The pandemic has made life harder for young adults leaving foster care.

For young adults who have experienced foster care, the pandemic has also intensified challenges related to food, housing, health care, technology, finances, employment, transportation, education, household supplies, and child care. Even before coronavirus hit Texas, 18-21 year olds who experienced foster care in Texas had worse outcomes compared to children who experienced foster care in other states and their peers in Texas’ general population:

  • Over half were unemployed;

  • Over a quarter lacked a high school diploma or its equivalent;

  • Over a quarter lacked stable housing, and

  • Over a third became parents too early.

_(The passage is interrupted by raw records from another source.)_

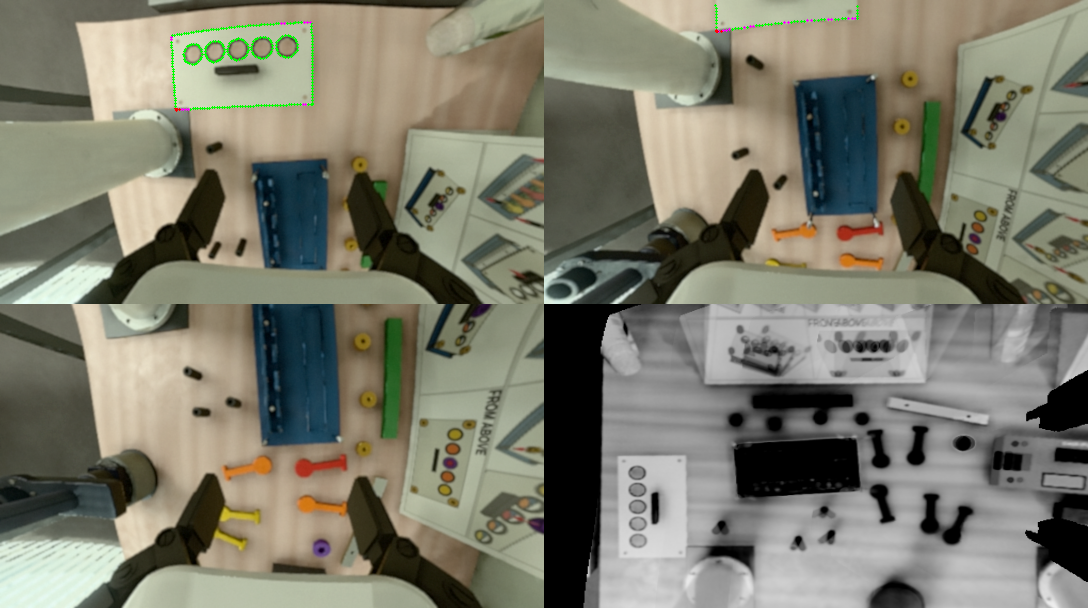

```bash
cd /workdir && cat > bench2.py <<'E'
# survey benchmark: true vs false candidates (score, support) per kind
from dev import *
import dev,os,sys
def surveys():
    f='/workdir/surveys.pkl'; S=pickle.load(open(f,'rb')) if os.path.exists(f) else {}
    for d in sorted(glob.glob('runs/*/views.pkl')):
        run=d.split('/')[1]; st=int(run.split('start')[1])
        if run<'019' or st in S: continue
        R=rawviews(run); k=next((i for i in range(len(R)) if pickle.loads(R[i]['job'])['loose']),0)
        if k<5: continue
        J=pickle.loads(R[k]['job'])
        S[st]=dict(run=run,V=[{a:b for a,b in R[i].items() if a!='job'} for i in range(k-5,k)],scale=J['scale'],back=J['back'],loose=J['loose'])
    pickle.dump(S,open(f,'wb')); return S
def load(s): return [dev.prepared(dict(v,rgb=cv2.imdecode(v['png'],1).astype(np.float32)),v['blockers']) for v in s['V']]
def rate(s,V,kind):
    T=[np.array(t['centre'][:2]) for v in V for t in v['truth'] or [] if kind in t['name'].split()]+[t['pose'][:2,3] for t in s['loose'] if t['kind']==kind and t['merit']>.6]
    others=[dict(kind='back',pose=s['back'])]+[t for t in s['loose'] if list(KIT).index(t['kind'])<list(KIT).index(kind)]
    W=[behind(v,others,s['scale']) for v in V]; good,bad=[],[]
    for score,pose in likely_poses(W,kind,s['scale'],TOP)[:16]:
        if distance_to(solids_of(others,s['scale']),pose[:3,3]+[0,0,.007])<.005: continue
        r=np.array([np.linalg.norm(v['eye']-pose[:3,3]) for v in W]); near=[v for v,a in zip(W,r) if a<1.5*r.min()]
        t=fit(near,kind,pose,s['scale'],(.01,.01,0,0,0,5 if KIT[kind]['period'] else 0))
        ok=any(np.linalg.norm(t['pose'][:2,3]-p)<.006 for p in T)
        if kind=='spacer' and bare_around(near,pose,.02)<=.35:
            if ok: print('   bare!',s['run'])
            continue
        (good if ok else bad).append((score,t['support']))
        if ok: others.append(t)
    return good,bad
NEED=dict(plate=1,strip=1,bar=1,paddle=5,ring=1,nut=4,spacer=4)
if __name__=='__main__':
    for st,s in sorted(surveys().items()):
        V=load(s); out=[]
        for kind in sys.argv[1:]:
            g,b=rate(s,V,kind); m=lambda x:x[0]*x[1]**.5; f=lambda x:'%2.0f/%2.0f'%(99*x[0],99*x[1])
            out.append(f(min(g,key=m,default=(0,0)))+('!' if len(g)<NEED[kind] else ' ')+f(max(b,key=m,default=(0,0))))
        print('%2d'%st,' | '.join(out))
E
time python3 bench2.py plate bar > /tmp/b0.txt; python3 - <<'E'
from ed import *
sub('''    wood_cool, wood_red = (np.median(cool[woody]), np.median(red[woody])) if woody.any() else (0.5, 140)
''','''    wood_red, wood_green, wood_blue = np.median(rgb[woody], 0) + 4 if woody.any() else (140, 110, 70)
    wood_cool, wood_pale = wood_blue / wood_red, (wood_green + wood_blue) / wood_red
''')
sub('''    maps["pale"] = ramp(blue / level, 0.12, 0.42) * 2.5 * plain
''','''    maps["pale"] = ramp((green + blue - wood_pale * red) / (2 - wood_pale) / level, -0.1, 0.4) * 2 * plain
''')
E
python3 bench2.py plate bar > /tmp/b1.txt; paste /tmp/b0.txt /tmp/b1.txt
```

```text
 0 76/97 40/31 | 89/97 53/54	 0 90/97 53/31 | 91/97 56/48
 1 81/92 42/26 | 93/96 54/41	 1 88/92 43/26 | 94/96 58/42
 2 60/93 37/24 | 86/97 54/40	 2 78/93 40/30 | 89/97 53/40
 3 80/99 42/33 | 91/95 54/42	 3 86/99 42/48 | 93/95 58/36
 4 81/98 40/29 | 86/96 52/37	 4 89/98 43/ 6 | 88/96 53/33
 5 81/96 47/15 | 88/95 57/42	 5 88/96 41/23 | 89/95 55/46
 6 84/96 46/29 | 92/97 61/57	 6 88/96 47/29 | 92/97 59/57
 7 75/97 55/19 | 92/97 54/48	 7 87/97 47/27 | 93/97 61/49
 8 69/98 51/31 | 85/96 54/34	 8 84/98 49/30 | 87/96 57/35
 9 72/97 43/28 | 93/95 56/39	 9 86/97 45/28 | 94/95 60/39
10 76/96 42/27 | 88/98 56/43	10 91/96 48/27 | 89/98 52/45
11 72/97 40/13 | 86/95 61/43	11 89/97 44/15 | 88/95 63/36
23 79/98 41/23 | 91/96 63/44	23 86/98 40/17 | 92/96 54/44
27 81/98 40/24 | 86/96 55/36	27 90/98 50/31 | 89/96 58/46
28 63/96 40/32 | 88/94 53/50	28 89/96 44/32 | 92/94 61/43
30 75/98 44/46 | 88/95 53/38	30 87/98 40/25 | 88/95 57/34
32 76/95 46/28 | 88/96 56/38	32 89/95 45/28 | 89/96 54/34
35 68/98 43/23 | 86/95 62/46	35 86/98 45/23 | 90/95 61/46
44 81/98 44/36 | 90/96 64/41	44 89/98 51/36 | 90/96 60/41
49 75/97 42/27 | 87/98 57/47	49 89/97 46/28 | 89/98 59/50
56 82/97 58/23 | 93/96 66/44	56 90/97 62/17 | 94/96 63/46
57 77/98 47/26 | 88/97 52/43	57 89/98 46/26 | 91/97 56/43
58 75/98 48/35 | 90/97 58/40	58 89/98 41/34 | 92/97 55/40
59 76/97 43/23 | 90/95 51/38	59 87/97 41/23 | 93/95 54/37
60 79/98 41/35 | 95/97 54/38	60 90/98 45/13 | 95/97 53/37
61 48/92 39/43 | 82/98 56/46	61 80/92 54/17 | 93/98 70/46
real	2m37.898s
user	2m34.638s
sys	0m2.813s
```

Recommendations for the Legislature to pursue during the 87th Session

Fortunately, the Legislature can address these many challenges in the following ways:

  • Invest in Texas Department of Family and Protective Services (DFPS) Prevention and Early Intervention (PEI) programs that prevent child abuse and neglect;

  • Provide more robust services and support to children and families through child care, health coverage, Early Childhood Intervention, and more;

  • Reduce the number of children entering foster care by leveraging federal funding available under the 2018 Family First Prevention Services Act (FFPSA);

  • Strategically plan to expand foster care capacity by adding specialized placements or populations to the existing foster care needs assessment;

  • Improve the safety and support for children in Residential Treatment Centers (RTCs), and avoid the overuse of RTCs, by taking the following steps: 

    • helping facilities meet new federal FFPSA standards, 

    • expanding eligibility for Treatment Foster Family Care, and 

    • increasing court oversight of foster care facilities; and

  • Help older youth and young adults in foster care plan for the transition out of foster care earlier, remove barriers to staying in extended care, and ensure they have the skills and resources they need to successfully transition to independence.

  • We look forward to working with state leaders to advance our recently published legislative agenda, prevent child abuse and neglect, keep more children safely with their families, and improve our foster care system to ensure children and youth in foster care thrive.